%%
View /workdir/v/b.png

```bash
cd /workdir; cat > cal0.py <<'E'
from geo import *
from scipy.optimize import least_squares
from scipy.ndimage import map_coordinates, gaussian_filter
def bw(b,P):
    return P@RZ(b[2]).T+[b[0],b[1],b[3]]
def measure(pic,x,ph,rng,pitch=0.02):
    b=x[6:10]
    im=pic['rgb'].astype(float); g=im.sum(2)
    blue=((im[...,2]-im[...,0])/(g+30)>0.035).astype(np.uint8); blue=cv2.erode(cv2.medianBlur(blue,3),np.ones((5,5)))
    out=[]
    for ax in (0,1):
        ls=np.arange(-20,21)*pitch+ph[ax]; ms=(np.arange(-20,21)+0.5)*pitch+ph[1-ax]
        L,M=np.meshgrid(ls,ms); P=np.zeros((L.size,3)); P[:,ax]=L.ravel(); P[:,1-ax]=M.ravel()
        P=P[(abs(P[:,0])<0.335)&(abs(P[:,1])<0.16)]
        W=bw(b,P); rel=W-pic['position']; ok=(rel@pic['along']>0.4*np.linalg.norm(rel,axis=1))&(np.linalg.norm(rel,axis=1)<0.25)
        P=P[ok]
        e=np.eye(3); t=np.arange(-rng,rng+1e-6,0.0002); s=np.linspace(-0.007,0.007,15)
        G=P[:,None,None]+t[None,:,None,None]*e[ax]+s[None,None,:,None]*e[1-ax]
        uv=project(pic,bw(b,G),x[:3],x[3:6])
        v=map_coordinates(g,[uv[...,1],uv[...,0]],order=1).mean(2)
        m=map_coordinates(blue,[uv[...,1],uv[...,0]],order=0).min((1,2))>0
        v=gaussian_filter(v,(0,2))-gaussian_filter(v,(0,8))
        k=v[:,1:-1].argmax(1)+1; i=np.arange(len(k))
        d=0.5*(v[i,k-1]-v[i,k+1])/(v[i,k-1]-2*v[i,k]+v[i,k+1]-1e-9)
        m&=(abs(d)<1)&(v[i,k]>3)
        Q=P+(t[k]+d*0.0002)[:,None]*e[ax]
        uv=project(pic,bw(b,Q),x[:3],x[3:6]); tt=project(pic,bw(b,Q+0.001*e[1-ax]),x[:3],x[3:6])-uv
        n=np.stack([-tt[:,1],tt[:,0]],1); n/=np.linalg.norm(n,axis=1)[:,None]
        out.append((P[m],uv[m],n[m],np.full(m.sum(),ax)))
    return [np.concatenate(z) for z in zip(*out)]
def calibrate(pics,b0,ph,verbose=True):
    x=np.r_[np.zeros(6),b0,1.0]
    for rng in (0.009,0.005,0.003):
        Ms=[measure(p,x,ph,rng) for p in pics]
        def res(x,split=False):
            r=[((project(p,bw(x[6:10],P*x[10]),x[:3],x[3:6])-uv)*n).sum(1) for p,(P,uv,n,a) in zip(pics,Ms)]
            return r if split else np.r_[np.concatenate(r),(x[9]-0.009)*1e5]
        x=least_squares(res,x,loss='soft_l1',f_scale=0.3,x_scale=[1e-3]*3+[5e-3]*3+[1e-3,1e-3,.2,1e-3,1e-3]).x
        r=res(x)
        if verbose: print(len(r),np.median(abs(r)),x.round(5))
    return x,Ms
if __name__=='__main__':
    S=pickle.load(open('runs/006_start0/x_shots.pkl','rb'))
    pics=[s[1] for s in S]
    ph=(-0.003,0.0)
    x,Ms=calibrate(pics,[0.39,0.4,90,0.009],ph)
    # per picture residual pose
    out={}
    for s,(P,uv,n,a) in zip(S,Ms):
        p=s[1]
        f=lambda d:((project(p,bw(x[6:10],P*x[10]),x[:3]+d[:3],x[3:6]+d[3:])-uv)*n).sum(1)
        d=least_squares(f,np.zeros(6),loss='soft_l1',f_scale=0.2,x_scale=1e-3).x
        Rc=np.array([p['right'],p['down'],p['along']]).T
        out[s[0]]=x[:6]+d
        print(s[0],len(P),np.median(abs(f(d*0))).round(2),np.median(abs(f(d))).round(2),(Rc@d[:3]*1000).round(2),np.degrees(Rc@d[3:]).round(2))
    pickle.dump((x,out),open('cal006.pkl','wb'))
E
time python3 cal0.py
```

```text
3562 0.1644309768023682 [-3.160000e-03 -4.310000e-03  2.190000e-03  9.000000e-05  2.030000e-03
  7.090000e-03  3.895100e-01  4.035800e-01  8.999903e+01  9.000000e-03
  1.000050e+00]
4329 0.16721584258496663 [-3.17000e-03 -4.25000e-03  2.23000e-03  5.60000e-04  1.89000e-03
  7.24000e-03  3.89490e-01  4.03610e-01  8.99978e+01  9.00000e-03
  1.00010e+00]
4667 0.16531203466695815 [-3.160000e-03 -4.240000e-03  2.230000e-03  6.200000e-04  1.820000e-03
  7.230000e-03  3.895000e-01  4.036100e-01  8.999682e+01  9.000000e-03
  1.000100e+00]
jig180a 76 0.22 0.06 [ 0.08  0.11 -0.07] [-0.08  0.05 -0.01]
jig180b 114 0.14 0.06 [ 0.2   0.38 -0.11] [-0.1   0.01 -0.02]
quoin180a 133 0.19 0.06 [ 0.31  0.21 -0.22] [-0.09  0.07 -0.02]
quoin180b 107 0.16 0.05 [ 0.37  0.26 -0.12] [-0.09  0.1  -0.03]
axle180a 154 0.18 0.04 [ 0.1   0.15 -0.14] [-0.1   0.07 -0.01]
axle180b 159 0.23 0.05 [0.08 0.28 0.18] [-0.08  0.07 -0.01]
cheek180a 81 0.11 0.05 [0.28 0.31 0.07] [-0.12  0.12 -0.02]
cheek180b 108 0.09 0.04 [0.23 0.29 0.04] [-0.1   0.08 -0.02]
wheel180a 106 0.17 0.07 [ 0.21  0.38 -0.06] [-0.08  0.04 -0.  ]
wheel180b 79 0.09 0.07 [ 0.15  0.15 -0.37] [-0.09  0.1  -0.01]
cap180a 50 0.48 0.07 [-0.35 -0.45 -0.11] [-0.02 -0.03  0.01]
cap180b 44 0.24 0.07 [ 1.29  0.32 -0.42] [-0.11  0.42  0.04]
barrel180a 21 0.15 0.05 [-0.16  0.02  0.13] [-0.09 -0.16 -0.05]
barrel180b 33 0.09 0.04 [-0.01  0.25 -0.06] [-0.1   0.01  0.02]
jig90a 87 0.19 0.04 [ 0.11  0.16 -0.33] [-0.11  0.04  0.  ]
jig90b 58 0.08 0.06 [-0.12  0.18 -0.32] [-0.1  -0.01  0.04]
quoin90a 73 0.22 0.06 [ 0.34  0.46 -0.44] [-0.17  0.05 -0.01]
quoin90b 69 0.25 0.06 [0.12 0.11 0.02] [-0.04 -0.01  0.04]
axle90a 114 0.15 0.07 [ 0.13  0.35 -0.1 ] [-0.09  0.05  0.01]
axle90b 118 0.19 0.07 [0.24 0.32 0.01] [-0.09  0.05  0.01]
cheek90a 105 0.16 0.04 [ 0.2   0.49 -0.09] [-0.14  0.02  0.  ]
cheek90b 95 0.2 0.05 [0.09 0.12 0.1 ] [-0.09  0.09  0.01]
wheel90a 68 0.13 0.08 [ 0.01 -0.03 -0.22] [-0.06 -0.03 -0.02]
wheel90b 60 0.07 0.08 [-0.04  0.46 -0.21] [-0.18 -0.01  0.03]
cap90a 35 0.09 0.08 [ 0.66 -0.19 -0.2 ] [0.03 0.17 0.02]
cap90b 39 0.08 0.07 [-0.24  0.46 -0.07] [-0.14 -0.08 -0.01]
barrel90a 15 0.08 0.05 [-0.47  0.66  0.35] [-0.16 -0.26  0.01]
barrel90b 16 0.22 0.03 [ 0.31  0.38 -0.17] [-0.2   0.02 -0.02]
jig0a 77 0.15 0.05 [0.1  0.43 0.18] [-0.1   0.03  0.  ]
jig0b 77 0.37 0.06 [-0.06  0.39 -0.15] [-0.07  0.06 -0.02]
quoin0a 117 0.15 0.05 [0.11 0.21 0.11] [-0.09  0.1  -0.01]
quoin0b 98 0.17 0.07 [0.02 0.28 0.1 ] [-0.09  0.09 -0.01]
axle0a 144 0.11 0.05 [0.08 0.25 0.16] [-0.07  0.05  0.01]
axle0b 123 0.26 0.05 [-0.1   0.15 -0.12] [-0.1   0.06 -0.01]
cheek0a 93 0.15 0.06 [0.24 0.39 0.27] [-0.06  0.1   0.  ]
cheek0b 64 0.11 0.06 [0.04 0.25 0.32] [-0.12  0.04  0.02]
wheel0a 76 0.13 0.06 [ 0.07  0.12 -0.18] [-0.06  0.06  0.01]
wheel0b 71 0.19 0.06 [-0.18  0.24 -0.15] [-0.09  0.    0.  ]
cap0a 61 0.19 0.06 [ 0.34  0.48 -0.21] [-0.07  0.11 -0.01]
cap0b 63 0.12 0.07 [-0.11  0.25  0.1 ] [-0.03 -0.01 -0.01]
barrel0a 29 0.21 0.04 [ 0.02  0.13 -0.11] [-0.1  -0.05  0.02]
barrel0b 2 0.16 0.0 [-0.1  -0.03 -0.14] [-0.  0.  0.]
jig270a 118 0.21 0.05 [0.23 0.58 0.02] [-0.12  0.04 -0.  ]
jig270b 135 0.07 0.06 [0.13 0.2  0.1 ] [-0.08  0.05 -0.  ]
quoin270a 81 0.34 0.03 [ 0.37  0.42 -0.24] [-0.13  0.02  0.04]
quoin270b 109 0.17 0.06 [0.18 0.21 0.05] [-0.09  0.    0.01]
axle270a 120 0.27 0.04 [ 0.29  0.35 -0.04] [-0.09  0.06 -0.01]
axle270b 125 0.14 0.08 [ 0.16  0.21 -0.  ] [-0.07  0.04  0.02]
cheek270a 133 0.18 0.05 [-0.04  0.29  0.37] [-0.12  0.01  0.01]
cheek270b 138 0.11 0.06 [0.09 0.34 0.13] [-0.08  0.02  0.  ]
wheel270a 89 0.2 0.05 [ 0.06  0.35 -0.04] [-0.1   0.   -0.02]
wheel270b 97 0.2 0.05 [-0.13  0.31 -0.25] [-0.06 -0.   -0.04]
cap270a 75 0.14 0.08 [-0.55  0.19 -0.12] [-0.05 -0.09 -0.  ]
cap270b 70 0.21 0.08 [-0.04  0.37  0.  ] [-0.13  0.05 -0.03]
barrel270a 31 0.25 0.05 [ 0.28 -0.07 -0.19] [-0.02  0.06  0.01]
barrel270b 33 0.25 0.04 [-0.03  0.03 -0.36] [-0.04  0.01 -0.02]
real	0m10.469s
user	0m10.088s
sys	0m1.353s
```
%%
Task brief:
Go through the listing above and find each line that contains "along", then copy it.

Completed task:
        W=bw(b,P); rel=W-pic['position']; ok=(rel@pic['along']>0.4*np.linalg.norm(rel,axis=1))&(np.linalg.norm(rel,axis=1)<0.25)
        Rc=np.array([p['right'],p['down'],p['along']]).T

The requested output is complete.